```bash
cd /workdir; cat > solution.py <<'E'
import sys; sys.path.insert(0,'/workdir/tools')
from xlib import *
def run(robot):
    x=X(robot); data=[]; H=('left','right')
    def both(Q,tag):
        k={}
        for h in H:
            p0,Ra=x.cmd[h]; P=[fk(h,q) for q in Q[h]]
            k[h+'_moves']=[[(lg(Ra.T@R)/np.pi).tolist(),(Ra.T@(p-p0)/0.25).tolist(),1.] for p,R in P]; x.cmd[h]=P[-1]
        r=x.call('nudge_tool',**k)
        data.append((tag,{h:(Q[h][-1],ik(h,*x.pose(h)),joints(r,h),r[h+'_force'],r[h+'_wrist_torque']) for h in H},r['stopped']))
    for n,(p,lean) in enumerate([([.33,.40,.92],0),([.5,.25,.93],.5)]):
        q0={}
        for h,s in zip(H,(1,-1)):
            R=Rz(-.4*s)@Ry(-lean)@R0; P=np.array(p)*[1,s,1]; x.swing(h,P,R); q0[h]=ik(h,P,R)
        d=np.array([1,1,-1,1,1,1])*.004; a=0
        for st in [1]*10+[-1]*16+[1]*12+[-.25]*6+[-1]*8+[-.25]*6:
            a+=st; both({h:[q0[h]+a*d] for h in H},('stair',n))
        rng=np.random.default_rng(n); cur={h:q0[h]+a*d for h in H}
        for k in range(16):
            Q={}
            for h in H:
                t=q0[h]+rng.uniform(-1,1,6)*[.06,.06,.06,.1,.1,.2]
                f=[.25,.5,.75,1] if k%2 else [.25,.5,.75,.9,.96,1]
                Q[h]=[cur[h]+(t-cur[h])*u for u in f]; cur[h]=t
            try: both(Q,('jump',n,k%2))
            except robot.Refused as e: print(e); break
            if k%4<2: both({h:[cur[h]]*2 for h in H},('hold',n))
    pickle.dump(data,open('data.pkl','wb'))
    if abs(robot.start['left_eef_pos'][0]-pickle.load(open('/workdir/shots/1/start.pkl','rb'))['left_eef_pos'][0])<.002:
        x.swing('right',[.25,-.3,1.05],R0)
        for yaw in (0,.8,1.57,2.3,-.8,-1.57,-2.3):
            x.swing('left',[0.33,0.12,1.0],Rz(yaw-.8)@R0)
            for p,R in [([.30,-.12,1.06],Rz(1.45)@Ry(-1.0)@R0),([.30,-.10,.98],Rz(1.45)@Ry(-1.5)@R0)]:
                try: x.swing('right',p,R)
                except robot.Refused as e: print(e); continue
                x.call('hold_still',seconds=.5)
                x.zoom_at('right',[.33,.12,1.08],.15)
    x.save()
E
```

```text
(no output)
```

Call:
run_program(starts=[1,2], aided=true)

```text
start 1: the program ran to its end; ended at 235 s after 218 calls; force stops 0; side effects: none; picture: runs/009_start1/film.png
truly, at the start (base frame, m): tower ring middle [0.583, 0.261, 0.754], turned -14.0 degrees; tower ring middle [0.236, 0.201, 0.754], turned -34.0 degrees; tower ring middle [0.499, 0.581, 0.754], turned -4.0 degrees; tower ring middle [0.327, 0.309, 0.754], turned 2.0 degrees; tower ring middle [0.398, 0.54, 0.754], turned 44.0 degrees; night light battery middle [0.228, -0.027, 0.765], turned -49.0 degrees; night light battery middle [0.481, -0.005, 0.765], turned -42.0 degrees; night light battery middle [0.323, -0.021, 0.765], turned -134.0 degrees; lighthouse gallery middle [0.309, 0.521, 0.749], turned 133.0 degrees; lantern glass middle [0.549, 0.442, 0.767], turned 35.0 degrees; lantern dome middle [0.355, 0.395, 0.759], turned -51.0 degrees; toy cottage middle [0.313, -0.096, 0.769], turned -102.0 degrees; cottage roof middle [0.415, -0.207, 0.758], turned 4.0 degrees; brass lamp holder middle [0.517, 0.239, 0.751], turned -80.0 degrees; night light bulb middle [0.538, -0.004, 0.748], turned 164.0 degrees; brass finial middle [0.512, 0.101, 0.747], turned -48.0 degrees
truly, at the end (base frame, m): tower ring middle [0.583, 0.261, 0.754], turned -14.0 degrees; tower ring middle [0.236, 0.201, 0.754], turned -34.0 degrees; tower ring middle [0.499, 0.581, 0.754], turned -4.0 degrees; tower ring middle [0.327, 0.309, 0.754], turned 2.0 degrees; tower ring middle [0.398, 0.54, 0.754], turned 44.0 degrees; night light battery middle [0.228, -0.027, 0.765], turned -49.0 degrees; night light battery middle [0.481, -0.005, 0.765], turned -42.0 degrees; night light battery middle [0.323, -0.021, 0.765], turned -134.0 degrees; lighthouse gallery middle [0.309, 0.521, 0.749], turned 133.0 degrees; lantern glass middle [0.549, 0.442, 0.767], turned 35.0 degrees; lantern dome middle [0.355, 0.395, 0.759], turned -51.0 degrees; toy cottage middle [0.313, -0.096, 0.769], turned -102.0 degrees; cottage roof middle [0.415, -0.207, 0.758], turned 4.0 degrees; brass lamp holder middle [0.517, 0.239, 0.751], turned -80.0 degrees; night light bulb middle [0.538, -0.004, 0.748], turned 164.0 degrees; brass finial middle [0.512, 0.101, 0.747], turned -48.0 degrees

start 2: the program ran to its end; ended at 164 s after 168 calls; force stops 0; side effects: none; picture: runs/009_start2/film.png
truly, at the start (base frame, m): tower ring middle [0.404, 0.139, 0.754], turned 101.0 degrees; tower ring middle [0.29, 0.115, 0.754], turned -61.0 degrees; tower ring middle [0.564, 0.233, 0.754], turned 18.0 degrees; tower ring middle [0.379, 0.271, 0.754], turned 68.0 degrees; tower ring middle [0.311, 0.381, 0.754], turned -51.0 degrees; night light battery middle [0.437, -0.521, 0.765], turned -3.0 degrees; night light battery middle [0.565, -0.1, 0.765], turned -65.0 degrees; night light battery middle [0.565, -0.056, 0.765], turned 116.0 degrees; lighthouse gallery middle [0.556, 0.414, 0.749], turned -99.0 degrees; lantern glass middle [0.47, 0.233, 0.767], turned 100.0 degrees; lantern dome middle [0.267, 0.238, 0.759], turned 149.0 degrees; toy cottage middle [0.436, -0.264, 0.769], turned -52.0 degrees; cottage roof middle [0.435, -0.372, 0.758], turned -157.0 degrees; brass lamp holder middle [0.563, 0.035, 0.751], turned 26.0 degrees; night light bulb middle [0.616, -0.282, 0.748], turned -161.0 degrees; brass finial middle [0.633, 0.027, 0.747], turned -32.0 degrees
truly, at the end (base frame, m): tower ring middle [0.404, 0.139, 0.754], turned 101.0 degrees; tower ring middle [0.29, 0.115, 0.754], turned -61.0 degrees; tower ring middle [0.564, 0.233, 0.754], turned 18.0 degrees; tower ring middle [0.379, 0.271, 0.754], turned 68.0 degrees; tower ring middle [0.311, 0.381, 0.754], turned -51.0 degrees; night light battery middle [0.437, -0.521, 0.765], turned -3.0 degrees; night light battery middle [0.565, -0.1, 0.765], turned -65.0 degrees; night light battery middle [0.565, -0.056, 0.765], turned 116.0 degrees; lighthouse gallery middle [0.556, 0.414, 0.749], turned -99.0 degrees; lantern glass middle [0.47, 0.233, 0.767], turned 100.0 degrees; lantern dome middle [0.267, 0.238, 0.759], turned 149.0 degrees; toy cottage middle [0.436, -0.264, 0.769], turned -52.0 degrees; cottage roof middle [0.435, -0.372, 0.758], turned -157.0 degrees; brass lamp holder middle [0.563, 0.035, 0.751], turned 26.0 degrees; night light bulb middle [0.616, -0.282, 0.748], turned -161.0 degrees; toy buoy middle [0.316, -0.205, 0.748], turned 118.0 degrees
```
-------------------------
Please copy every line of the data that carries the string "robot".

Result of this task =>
def run(robot):
    x=X(robot); data=[]; H=('left','right')
            except robot.Refused as e: print(e); break
    if abs(robot.start['left_eef_pos'][0]-pickle.load(open('/workdir/shots/1/start.pkl','rb'))['left_eef_pos'][0])<.002:
                except robot.Refused as e: print(e); continue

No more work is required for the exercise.